Assam Cong Chief Ripun Bora on Assam Cattle Preservation Bill 2021 said, "So far as Congress is concerned, we aren't opposing the Bill but we are demanding there should not be discrimination. Within 5 km of temples, beef selling is prohibited. It should be applicable for all religions."
So far as Congress is concerned, we aren't opposing the Bill but we are demanding there should not be discrimination. Within 5 km of temples, beef selling is prohibited. It should be applicable for all religions: Assam Cong Chief Ripun Bora on Assam Cattle Preservation Bill 2021 pic.twitter.com/v3uJ02edSm— ANI (@ANI) July 13, 2021
The sale of beef products would be prohibited within a 5-kilometre radius of any temple or Satra (Vaishnav monasteries), according to the bill's proposed revisions. Furthermore, only those locations permitted by competent authorities would be allowed to sell and buy beef under rigorous rules. The proposed limitations on the sale of beef are intended to reduce illicit cross-border cattle smuggling, which has been a major source of concern in border states like Assam and West Bengal.

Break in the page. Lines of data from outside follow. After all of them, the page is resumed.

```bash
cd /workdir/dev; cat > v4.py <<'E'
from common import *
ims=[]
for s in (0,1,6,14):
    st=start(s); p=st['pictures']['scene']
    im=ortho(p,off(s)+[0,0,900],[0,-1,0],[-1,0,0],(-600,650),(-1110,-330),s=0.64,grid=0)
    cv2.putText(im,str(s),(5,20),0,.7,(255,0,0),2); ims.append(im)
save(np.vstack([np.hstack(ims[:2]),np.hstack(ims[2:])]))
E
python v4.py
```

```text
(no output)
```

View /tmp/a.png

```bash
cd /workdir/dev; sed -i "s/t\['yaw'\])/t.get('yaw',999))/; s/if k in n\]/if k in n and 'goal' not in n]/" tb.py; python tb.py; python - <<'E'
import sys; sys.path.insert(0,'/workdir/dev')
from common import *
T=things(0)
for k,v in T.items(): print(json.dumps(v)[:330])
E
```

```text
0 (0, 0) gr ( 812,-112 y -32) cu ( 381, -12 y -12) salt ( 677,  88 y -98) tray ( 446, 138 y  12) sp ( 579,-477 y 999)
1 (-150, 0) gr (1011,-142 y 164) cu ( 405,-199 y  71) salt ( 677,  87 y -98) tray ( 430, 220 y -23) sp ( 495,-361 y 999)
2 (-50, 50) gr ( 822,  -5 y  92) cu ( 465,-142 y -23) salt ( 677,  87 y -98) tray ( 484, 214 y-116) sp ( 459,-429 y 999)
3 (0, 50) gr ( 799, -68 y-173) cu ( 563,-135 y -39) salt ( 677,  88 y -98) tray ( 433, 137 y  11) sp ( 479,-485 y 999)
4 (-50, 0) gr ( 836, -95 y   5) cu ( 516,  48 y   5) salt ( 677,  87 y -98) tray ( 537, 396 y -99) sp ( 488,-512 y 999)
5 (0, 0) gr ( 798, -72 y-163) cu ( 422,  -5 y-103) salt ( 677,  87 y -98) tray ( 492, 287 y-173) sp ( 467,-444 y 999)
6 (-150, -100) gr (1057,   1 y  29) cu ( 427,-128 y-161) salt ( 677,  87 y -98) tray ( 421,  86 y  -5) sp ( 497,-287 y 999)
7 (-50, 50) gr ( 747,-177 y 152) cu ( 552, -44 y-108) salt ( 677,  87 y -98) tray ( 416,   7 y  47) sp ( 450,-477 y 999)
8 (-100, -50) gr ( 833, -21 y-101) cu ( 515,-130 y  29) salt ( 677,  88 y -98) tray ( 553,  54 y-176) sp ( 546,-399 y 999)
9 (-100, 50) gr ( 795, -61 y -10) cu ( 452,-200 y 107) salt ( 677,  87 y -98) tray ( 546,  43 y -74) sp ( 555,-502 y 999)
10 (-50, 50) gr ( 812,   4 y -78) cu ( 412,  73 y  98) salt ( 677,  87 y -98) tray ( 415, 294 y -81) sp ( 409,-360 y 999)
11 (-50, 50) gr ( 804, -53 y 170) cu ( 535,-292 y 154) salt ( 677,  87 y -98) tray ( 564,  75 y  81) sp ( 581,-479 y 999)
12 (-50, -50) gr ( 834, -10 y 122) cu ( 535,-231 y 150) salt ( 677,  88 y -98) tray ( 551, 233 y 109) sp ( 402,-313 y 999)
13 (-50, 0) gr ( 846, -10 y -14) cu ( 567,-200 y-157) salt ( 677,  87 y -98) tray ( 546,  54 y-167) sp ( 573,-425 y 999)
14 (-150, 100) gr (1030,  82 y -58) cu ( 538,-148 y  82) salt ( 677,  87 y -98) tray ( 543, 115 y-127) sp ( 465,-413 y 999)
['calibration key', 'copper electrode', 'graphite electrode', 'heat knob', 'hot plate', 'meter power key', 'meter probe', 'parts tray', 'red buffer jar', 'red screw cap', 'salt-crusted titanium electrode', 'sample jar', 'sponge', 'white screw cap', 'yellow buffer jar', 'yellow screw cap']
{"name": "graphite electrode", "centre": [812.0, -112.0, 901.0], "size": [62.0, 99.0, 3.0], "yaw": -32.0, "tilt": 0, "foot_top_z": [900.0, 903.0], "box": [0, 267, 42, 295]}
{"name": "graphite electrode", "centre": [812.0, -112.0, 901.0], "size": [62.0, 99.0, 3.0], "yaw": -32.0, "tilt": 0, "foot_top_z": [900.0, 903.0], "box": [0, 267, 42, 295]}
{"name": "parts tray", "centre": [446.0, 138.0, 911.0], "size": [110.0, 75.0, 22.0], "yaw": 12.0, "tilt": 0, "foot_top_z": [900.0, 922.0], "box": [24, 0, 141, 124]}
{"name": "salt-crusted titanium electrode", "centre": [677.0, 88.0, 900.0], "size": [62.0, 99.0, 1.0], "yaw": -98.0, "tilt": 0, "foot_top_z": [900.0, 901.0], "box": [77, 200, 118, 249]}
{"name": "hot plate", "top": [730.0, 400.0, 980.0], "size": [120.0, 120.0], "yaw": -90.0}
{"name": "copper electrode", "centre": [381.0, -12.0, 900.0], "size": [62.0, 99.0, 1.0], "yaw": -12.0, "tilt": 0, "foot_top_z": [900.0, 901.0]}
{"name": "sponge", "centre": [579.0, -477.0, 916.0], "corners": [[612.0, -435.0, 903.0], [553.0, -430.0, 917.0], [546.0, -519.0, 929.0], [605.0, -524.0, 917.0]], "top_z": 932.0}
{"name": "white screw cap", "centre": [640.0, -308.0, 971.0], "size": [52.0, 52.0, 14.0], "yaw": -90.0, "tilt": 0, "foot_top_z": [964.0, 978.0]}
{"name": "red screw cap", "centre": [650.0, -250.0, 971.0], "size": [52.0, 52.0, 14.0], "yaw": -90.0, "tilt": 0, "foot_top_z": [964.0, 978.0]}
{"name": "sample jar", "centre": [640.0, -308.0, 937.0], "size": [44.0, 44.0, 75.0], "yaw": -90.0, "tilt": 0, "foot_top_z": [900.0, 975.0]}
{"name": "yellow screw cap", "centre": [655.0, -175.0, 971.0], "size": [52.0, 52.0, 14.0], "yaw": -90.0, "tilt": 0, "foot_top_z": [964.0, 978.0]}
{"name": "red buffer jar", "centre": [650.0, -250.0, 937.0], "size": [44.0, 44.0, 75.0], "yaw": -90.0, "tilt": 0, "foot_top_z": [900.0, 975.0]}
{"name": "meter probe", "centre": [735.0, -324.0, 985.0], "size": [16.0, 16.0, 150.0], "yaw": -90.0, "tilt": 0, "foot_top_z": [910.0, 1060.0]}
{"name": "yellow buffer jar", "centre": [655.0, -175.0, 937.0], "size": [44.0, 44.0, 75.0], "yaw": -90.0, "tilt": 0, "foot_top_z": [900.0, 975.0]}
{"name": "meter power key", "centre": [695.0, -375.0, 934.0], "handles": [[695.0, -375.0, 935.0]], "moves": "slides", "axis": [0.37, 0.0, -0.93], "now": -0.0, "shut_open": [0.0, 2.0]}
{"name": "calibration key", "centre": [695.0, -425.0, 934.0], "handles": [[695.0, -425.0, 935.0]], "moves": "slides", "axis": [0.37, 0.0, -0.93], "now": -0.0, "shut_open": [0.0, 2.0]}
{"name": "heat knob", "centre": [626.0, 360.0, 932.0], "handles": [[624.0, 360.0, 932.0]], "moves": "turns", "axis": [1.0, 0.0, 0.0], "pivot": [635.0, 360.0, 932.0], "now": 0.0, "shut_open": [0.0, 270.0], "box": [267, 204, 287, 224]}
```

Himanta Biswa Sarma, who introduced the bill in the assembly, compared it to the Assam Cattle Preservation Act, 1950, which has been in effect in the state, claiming that the latter lacked sufficient legislative measures to regulate the slaughter, consumption, and transportation of cattle. The Assam Cattle Preservation Act, 1950, for example, allows the slaughter of cattle over 14 years of age or those that have become permanently handicapped due to age or medical ailment when veterinary officials issue a certificate.
The new rule, on the other hand, will prevent a person from slaughtering a cow unless he has a certificate stating that the bovine (not a cow) is above 14 years old. A cow, on the other hand, can only be butchered if it is rendered permanently unconscious. Cattle shall be slaughtered by slaughterhouses that have been properly licenced or recognised. The old law would be repealed if the new bill is passed.
Violators and those involved in the unlawful smuggling of bovine (bulls, bullocks, cows, heifer, calves, male and female buffaloes, and buffalo calves) have also been subjected to harsh penalties. If a person is convicted under the law, he might face up to three years in prison and a fine of Rs 3-5 lakh, or both. Repeat offenders would suffer the same penalty, but it would be doubled.